Place de la Nation, juin 2010, ph. Bruno Montpied des Routes
Je me plaignais à tout un chacun de mon manque de chance, je le rencontrai (deux fois), une fois sans mon appareil photo, rue de Rivoli, et la seconde, sans le reconnaître, son attelage s'étant semble-t-il métamorphosé (replié?), le temps d'une aubade jouée à la flûte (une de ses occupations quand il ne donne pas le spectacle vociférant de sa révolte). Enfin Myriam Peignist vint et me donna le renseignement parfait. L'homme se tenait tous les 14 du mois place de la Nation (sur le terre-plein central) à Paris, ainsi que tous les vendredi soir de 20h à 24h sur le pont reliant l'île de la Cité à l'île St-Louis (pour des concerts de flûte).
Il était bien place de la Nation au rendez-vous fixé, bien en vue devant la statue de la Marianne républicaine, et ce jour-là sans le moindre chaland venu l'écouter ou seulement examiner son étonnant attelage. Ce dernier se compose d'un premier véhicule à quatre roues de vélo, remorquant à sa suite une sorte de berceau lui aussi sur roues, contenant je ne sais quel objet arborescent aux allures cancéreuses, et faisant peut-être office de parabole de l'enfance aux yeux de l'auteur. Celui-ci, qui a pour nom en réalité Michel Godin des Mers (le complément de nom maritime est de son cru, joliment trouvé non?) - ce qui balaie l'insuffisant "Monsieuye X" - se fait en effet une idée plutôt peu ragoûtante de l'enfance, témoin cette pancarte accrochée en tête de son attelage vélocipédique:
Et bizarrement, ses parents, pourtant "traîtres à l'enfant", ce jour-là l'assistaient en silence, se tenant à l'écart comme deux vestales muettes, comme venus veiller sur lui malgré tout... L'allusion au "vol des jardins d'enfant" pouvait être en rapport avec le berceau contenant une espèce de flore pétrifiée proliférante à l'aspect inquiétant en un tel endroit.
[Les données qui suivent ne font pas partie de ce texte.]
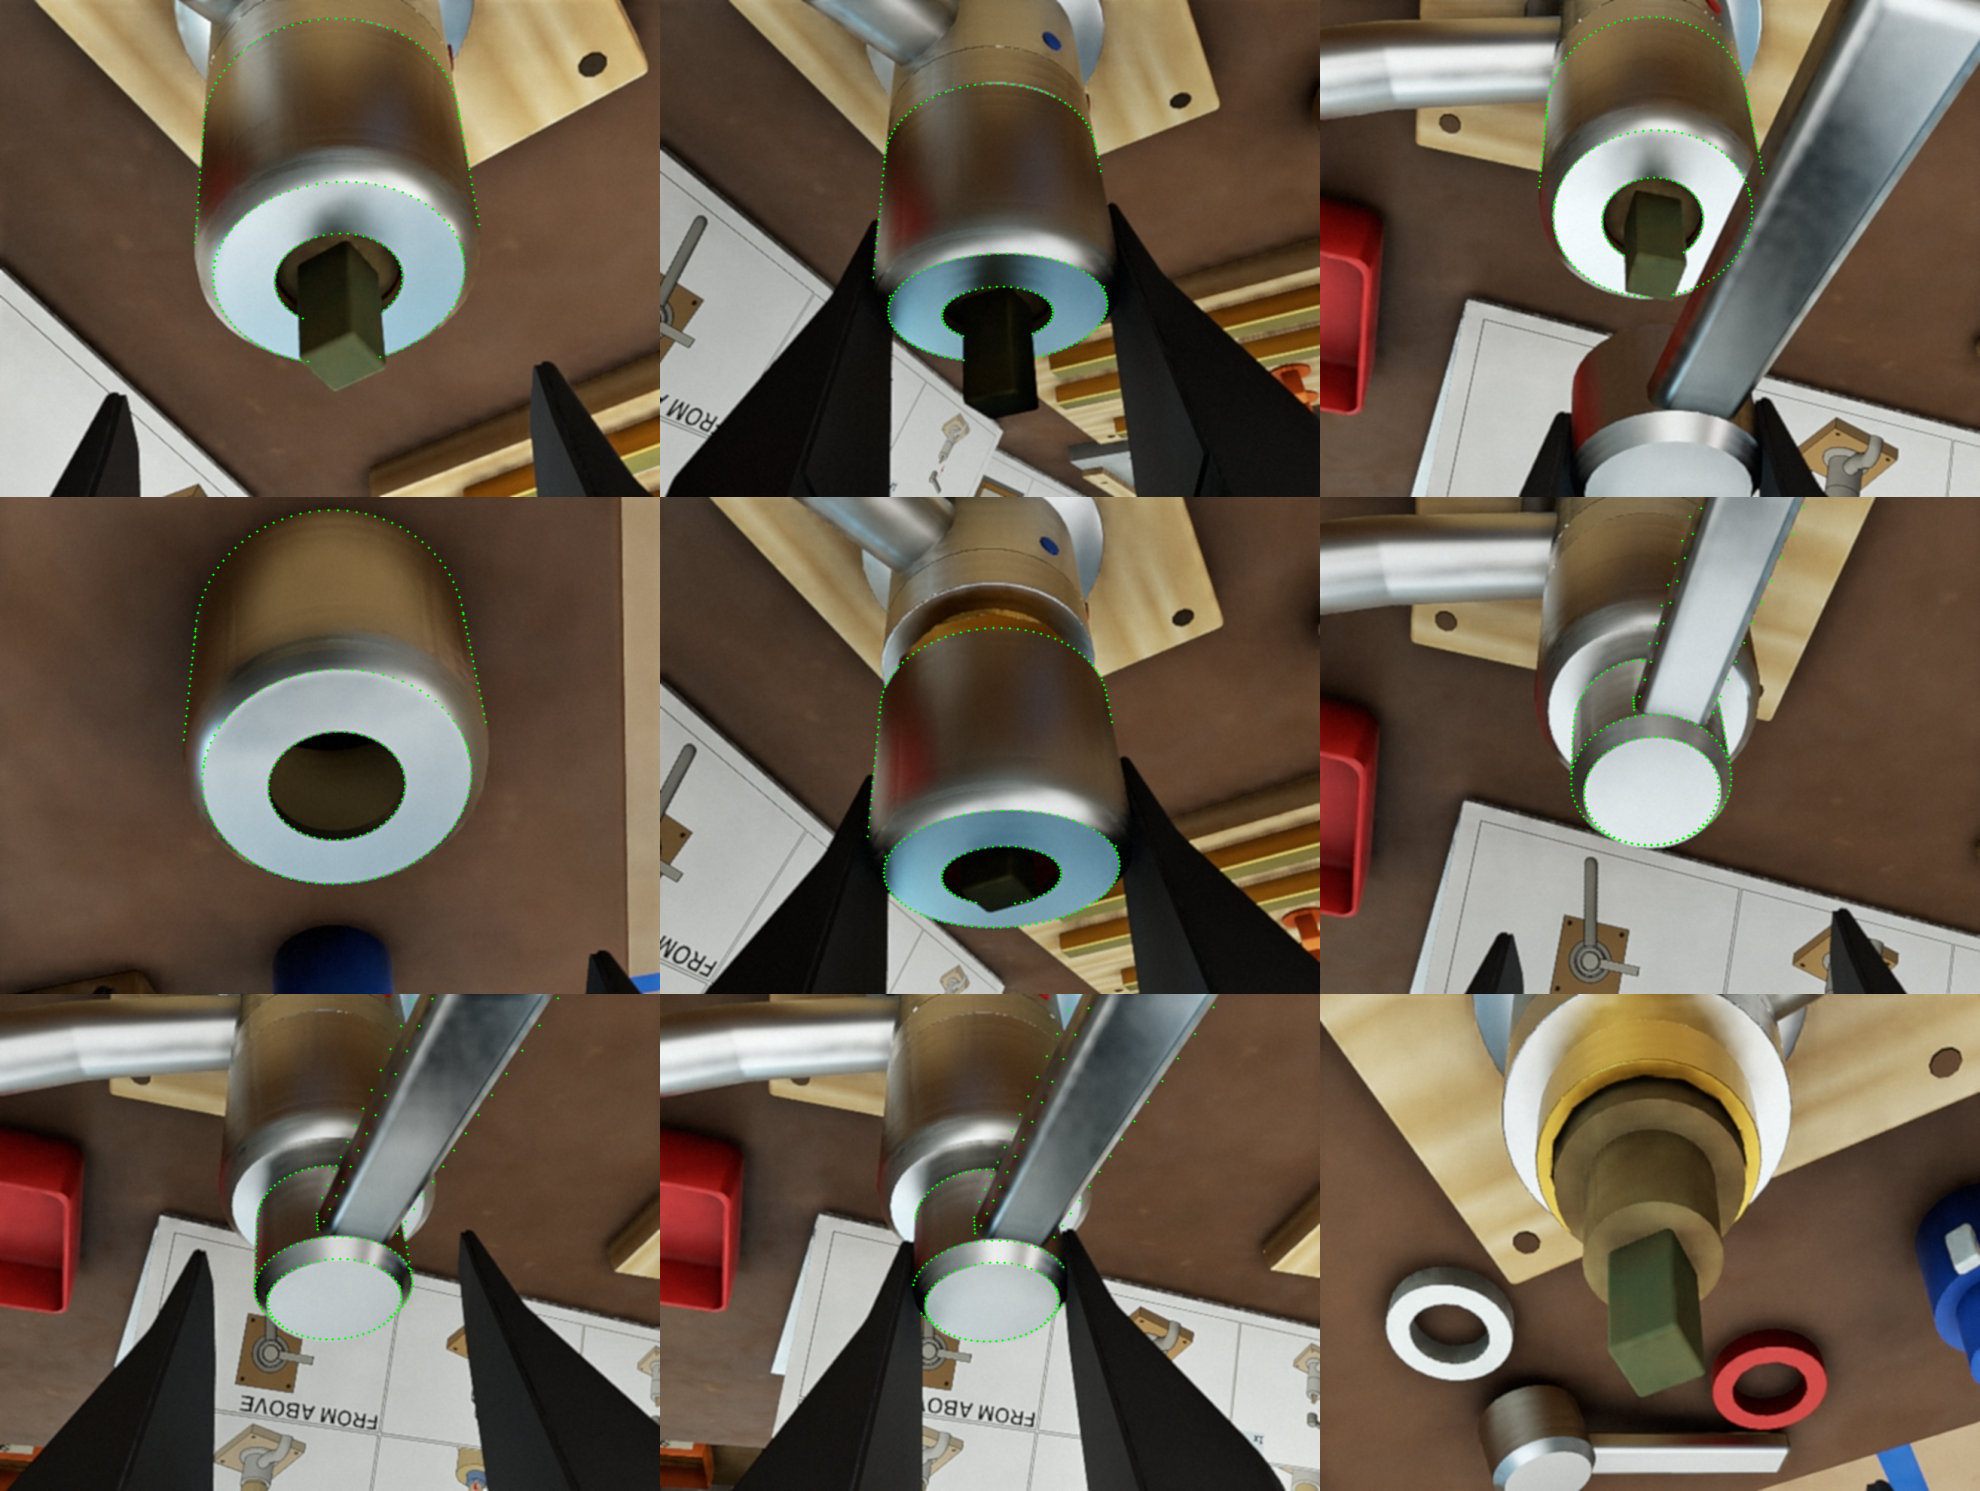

Michel Godin des Mers, qui se proclame "acteur, novateur, artisan" et intermittent du spectacle (à prendre aussi dans son sens littéral), en veut à cette société "esclavagiste" qui ne permet pas à tout un chacun de bénéficier d'un logement gratuit. N'a-t-il pas raison? Ce serait évidemment bien mieux si l'on pouvait se loger où bon nous semble sans bourse délier, dans la masure d'un pauvre un matin, dans le palais d'un prince le soir. Il porte ainsi deux casquettes semble-t-il, à la fois bateleur et revendicatif, appelant à une "révolution civile", interpellant les puissants du jour pour leur crier que la démocratie n'existe pas.
Sa "voile", qui est en fait plutôt une série de panneaux montés les uns à côté des autres par-dessus un système de supports comprenant entre autres des lattes, sa voile contient ses principaux thèmes de réclamation, mais il distribue aussi des tracts en agitateur conséquent comme celui ci-dessous où l'on trouve une autre Marseillaise datée de 2006, nous montrant bien chez lui à travers ce détournement une certaine culture de la subversion. Cela peut aussi le ranger parmi les "fous" littéraires contemporains.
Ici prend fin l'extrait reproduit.